Published in final edited form as: Nature. 2008 Aug 27;456(7219):209–213. doi: 10.1038/nature07315

Structure of the guide-strand-containing argonaute silencing complex

Yanli Wang 1, Gang Sheng 1, Stefan Juranek 2, Thomas Tuschl 2, Dinshaw J Patel 1
PMCID: PMC4689319  NIHMSID: NIHMS744874  PMID: 18754009

Abstract

The slicer activity of the RNA-induced silencing complex is associated with argonaute, the RNase H-like PIWI domain of which catalyses guide-strand-mediated sequence-specific cleavage of target messenger RNA. Here we report on the crystal structure of Thermus thermophilus argonaute bound to a 5′-phosphorylated 21-base DNA guide strand, thereby identifying the nucleic-acid-binding channel positioned between the PAZ- and PIWI-containing lobes, as well as the pivot-like conformational changes associated with complex formation. The bound guide strand is anchored at both of its ends, with the solvent-exposed Watson–Crick edges of stacked bases 2 to 6 positioned for nucleation with the mRNA target, whereas two critically positioned arginines lock bases 10 and 11 at the cleavage site into an unanticipated orthogonal alignment. Biochemical studies indicate that key amino acid residues at the active site and those lining the 5′-phosphate-binding pocket made up of the Mid domain are critical for cleavage activity, whereas alterations of residues lining the 2-nucleotide 3′-end-binding pocket made up of the PAZ domain show little effect.
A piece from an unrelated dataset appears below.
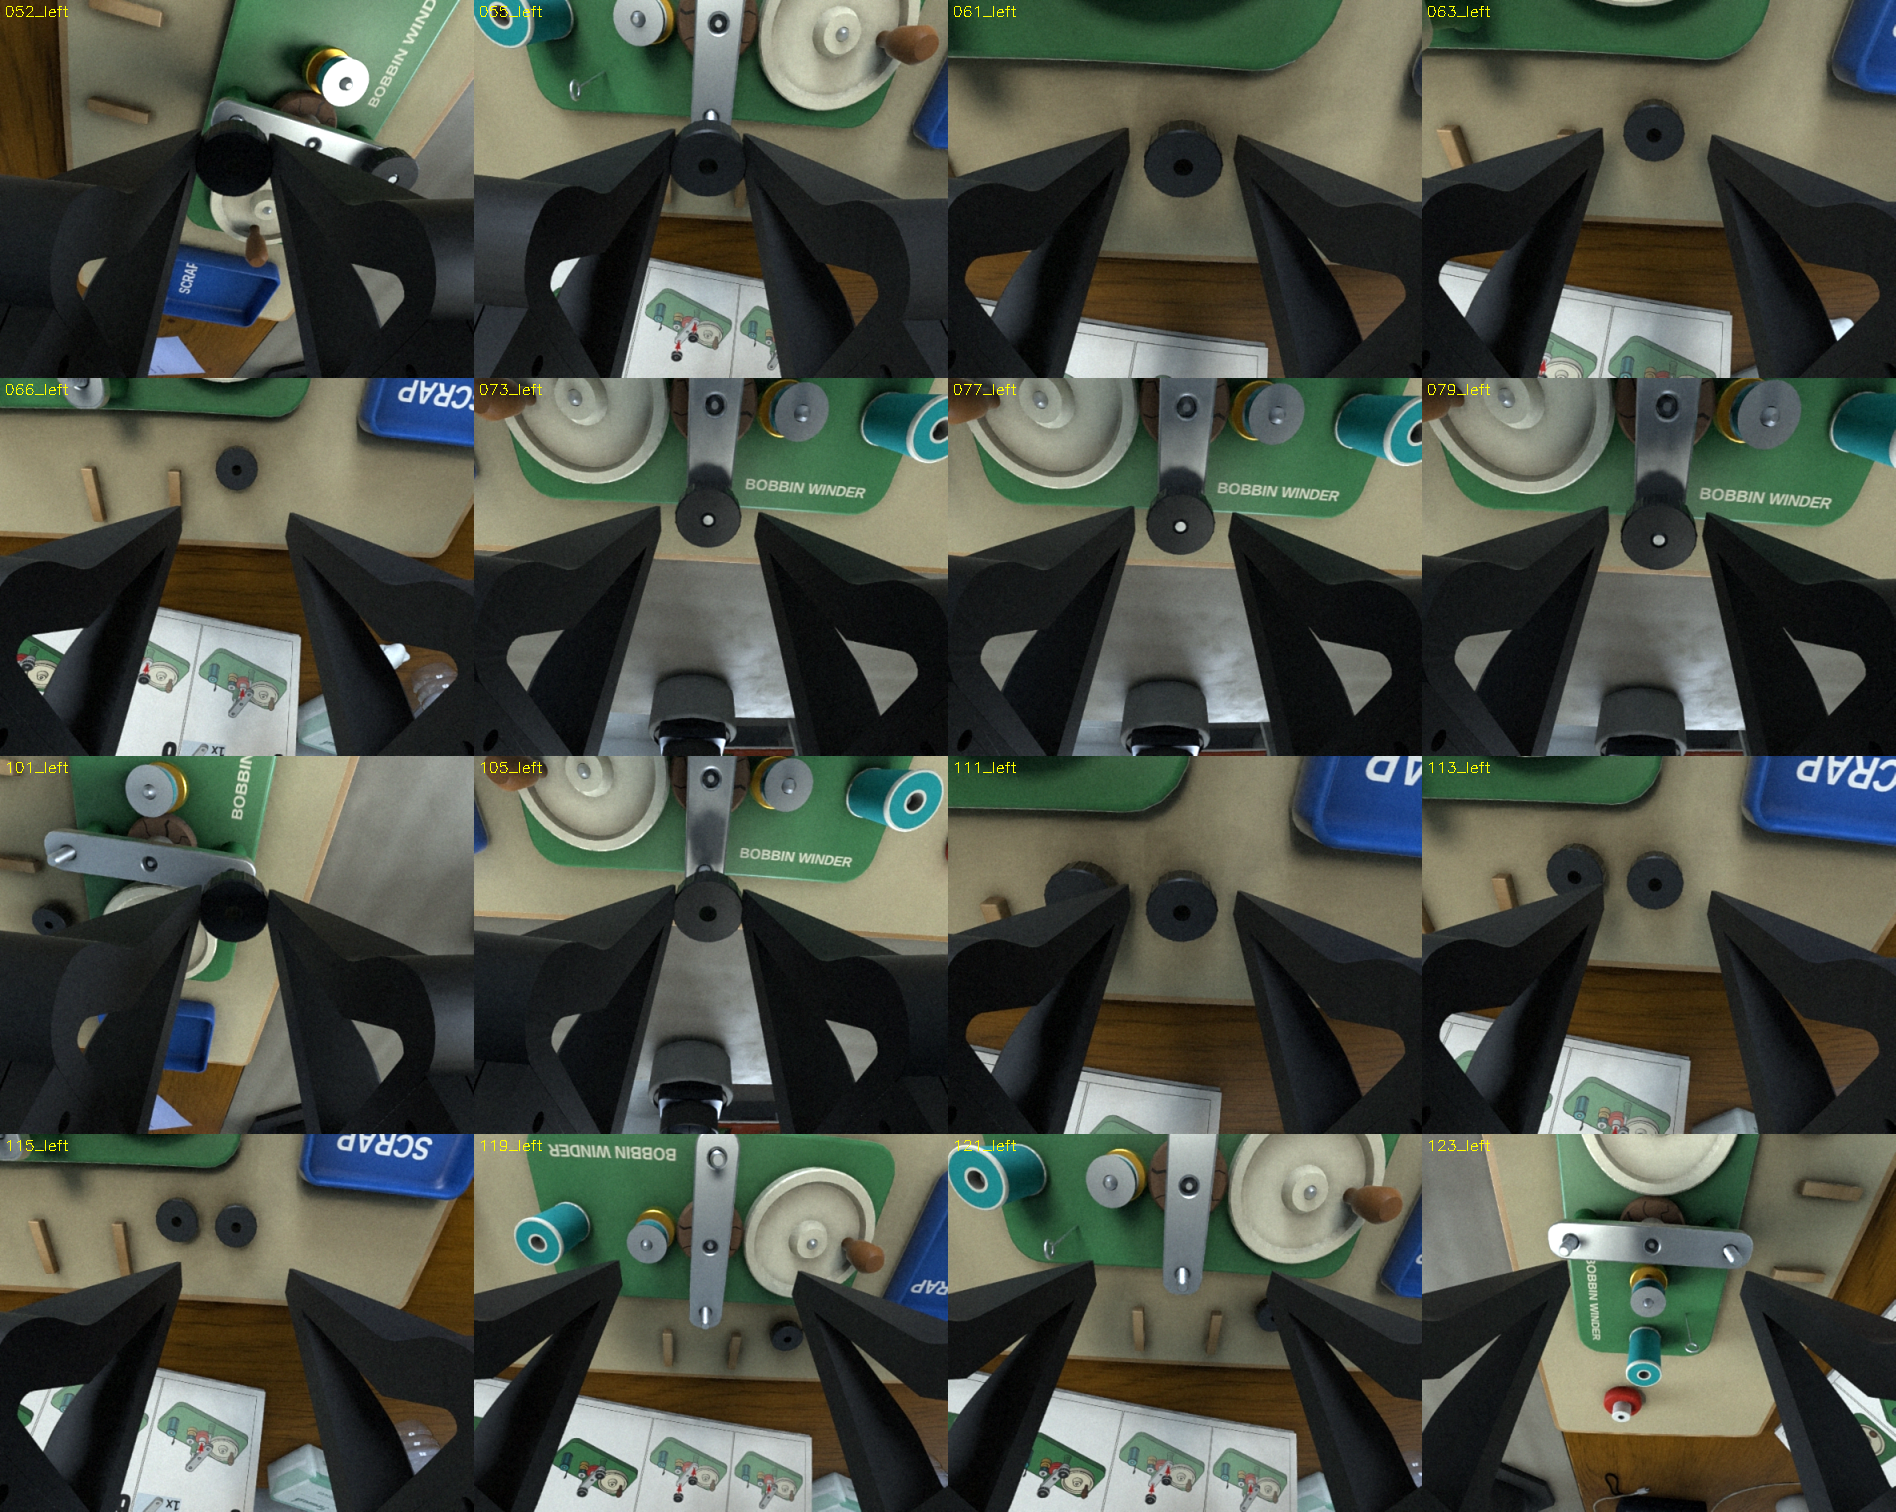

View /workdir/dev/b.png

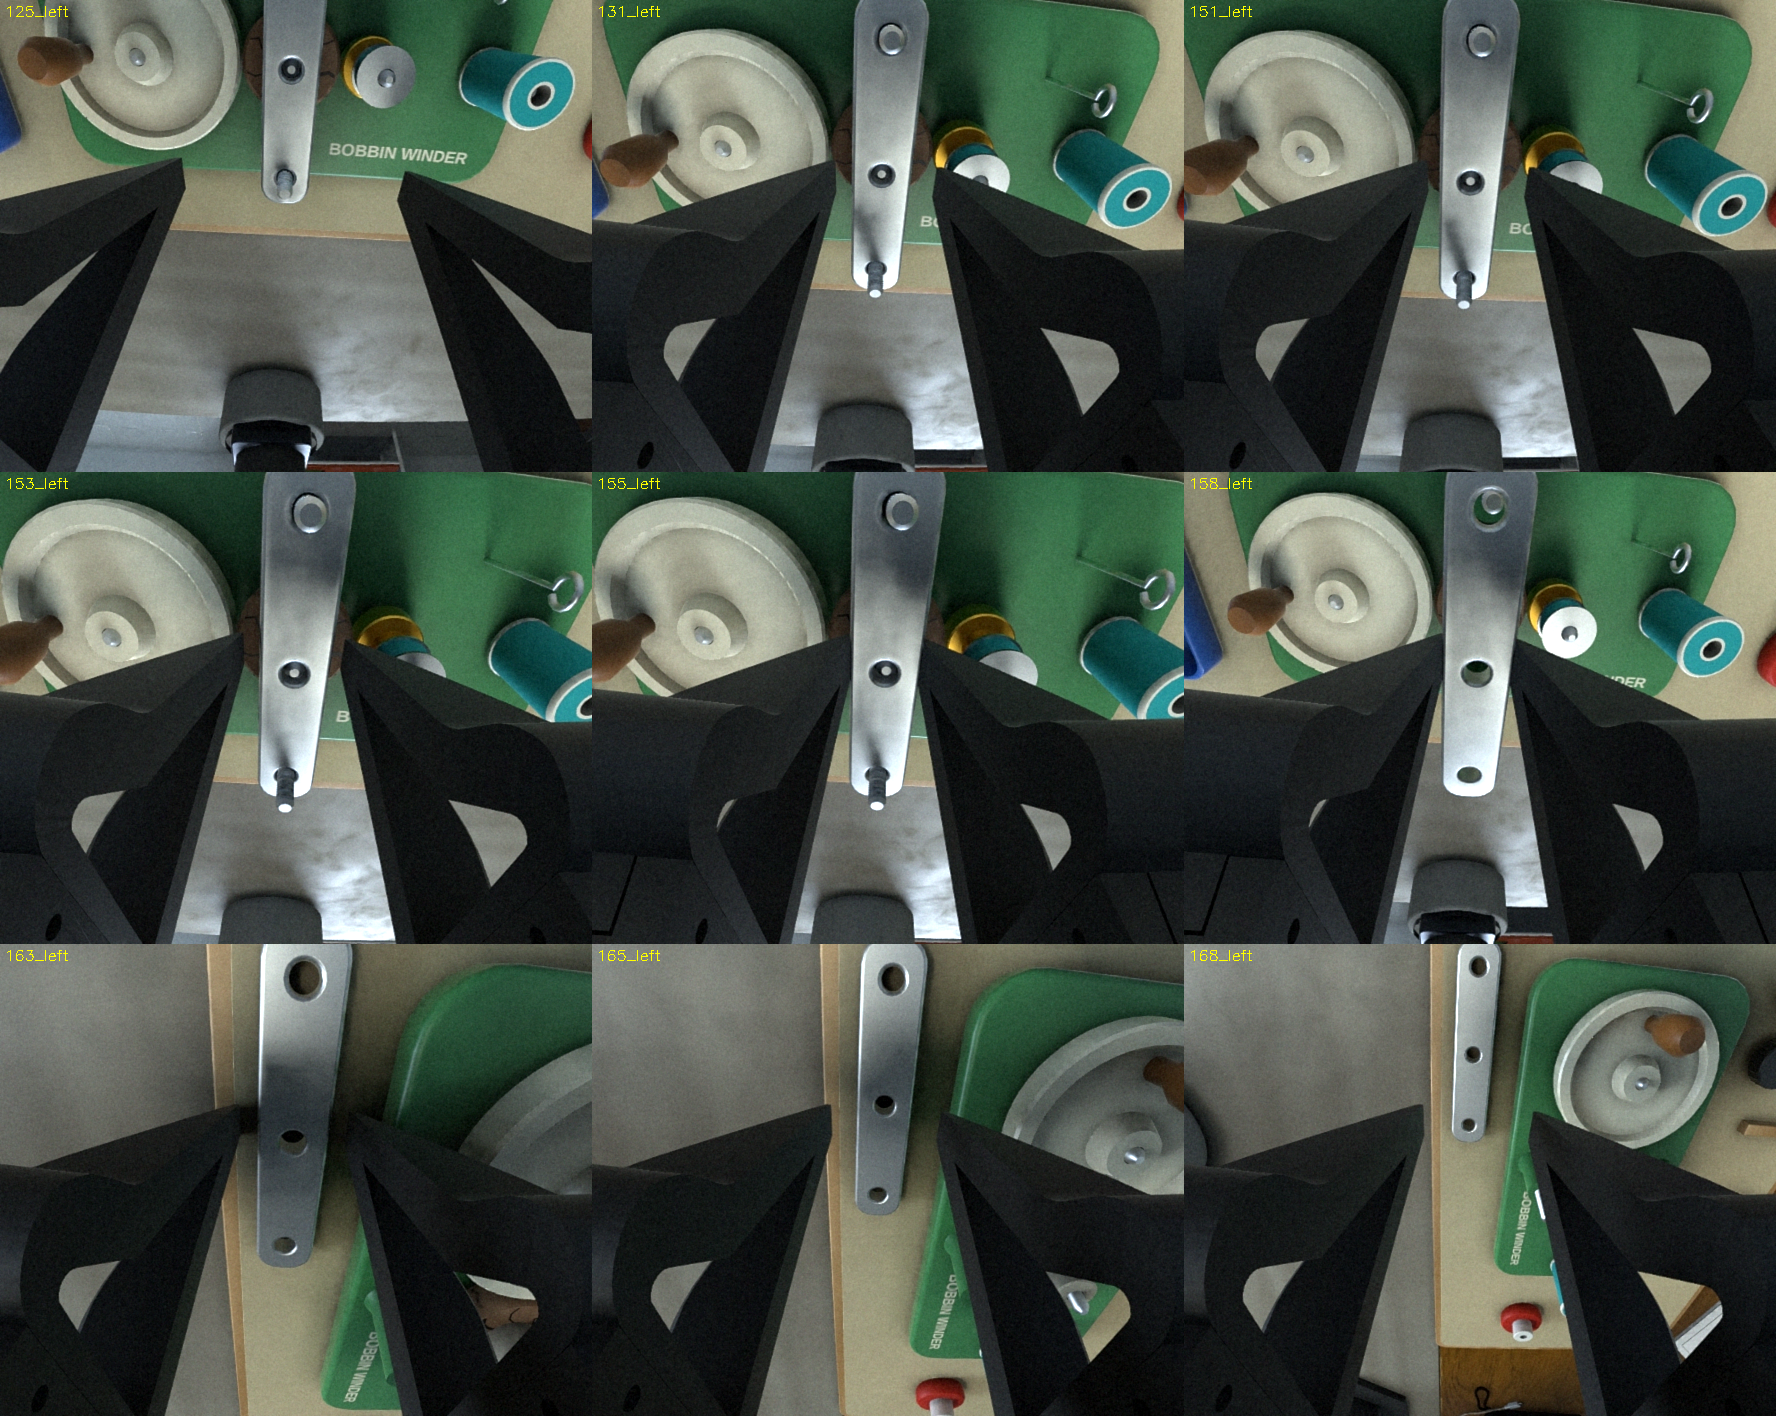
RNA interference is routinely used in biological research to effectively silence genes of interest13 and is being increasingly investigated as a therapeutic modality against diverse human diseases4,5. The argonaute (Ago) protein611, as a key catalytic component of the RNA-induced silencing complex, has a central role in the RNA interference pathway by mediating the maturation of small interfering RNA (siRNA) through initial degradation of the passenger strand, followed by guide-strand-mediated sequence-specific cleavage of target mRNA.

X-ray crystal structures of archaeal Pyrococcus furiosus Ago in its free state12,13 and eubacterial Aquifex aeolicus Ago in its free state14 and when externally bound to siRNA15 have defined the folds and relative positioning of protein domains and connecting linker segments (see Supplementary Fig. 1 for sequence alignments of prokaryotic and eukaryotic Agos). A mechanistic understanding of guide-strand-mediated mRNA recognition and cleavage chemistry mediated by Ago requires additional structural information on the binary complex of Ago with bound guide strand substrate and, in the longer term, on the ternary complex with added mRNA strand.

Given that binding and cleavage studies have identified eubacterial A. aeolicus Ago to be a site-specific DNA-guided endoRNase14, we attempted to crystallize the binary complex of an eubacterial T. thermophilus Ago with bound 5′-phosphorylated DNA guide strands ranging in length from 8–12 to 14, 16, 18–24, 26 and 28 bases. Diffraction quality crystals were obtained solely for binary complexes with 21-base and 10-base DNA guide strands. No crystals were obtained for the complex with the corresponding 5′-phosphorylated 21-base RNA guide strand.

Structure of the 21-base binary complex

The 3.0 Å crystal structure of T. thermophilus Ago complexed with a 5′-phosphorylated (5′-phos-T1GAGG5TAGTA10GGTTG15TATAG20T) 21-base DNA guide strand is shown in Fig. 1a, with crystallographic statistics listed in Supplementary Table 1. The protein in a ribbon representation is colour-coded by domains (N, PAZ, Mid and PIWI) and linkers (L1 and L2). The bound DNA is shown in red, with the chain traceable for nucleotides 1–11 and 18–21, including two phosphates within the remaining disordered segment. The corresponding view to that in Fig. 1a, with the protein in a surface representation, colour-coded according to its electrostatic potential, is shown in Fig. 1b. The bound DNA guide strand threads its way within a central basic channel between the PAZ-containing (N, L1 and PAZ) and PIWI-containing (Mid and PIWI) lobes of the bilobal scaffold of Ago, thereby contacting all domains and linkers and defining the nucleic-acid-binding channel within the protein (Fig. 1a, b).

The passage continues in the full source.